Httpx: Finalising the Transport API for 1.0.

Created on 10 Sep 2020  Â·  4Comments  Â·  Source: encode/httpx

There's a few bits of thinking around the Transport API that we'd like to be completely set on before we roll with a 1.0 release.

  • We should consider splitting the sync/async interface as .request/.arequest. This would allow transport implementations that support both sync+async usage, which would be a really nice usability for some use-cases.
  • There's a very strong case to be made for .request being a context manager. See https://github.com/encode/httpcore/issues/145 - Needs some very careful investigation.
  • We need to do a bit of thinking around making custom transports easier to use. Eg from a POV of not having to specify defaults verbosely as soon as dropping down to that level. The docs at https://www.python-httpx.org/advanced/#custom-transports are a good example of where we could be making some usability improvements.
  • We ought to consider exposing something like httpx.HTTPTransport(...) rather than forcing users to drop into httpcore once they're configuring transports directly.
  • The work on exposing the content stream API is also somewhat related... See #1253

To give a few examples of the effect of some of these decisions...
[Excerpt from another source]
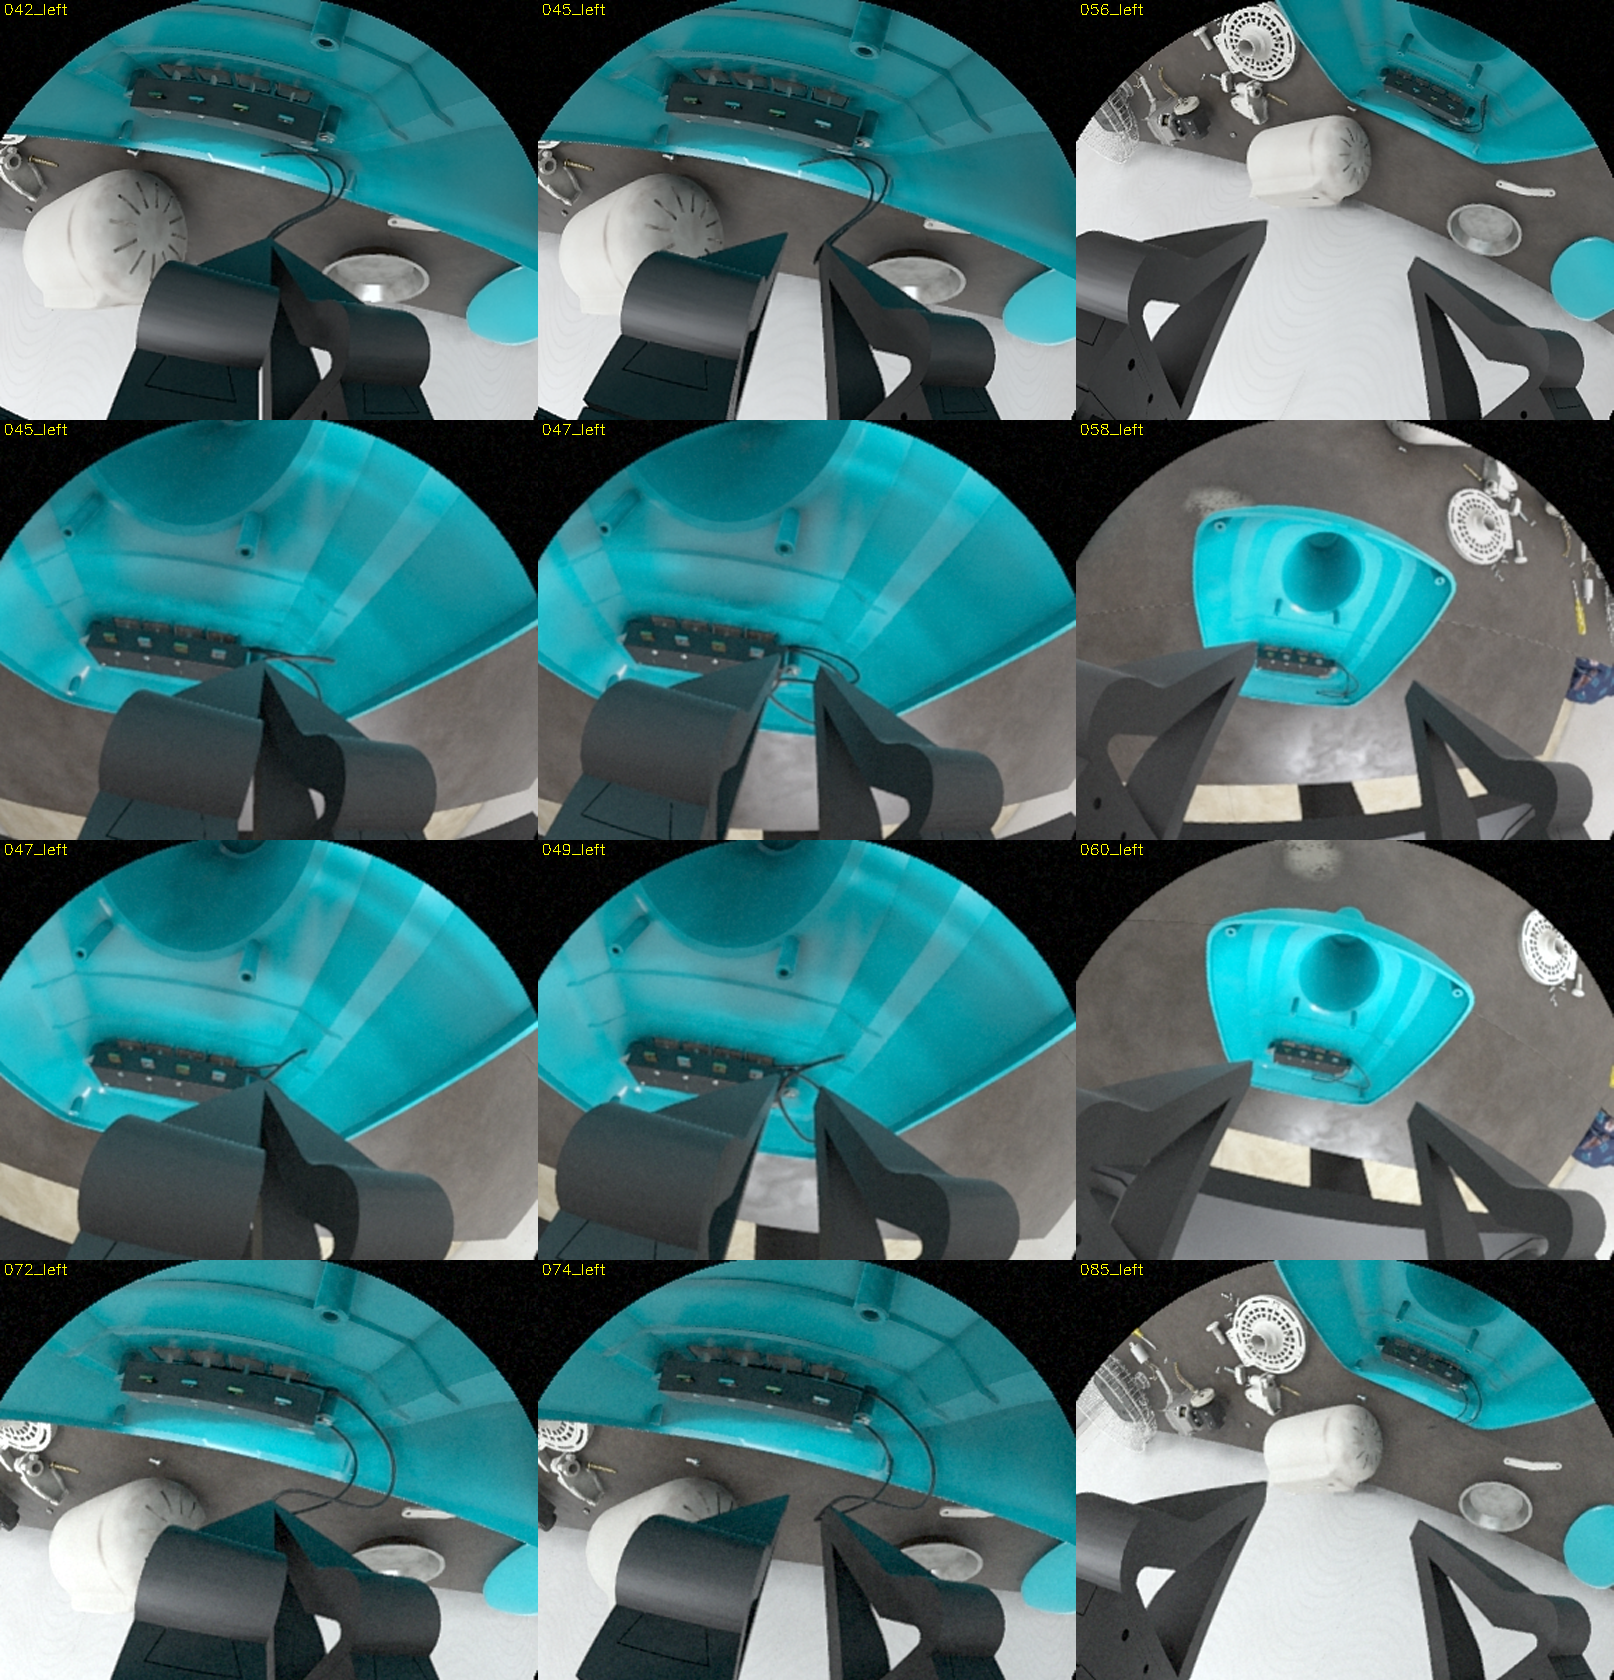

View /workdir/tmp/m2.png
Expose low-level configuration options on the transport but not the client, without having gnarly extra configuration needed...

client = httpx.Client(transport=httpx.HTTPTransport(local_address="..."))

Mount a customised transport for one specific domain, without having gnarly extra configuration needed...

client = httpx.Client(..., mounts={"all://www.example.com": httpx.HTTPTransport(verify=False, retries=1)})

Transport API using .request and .arequest...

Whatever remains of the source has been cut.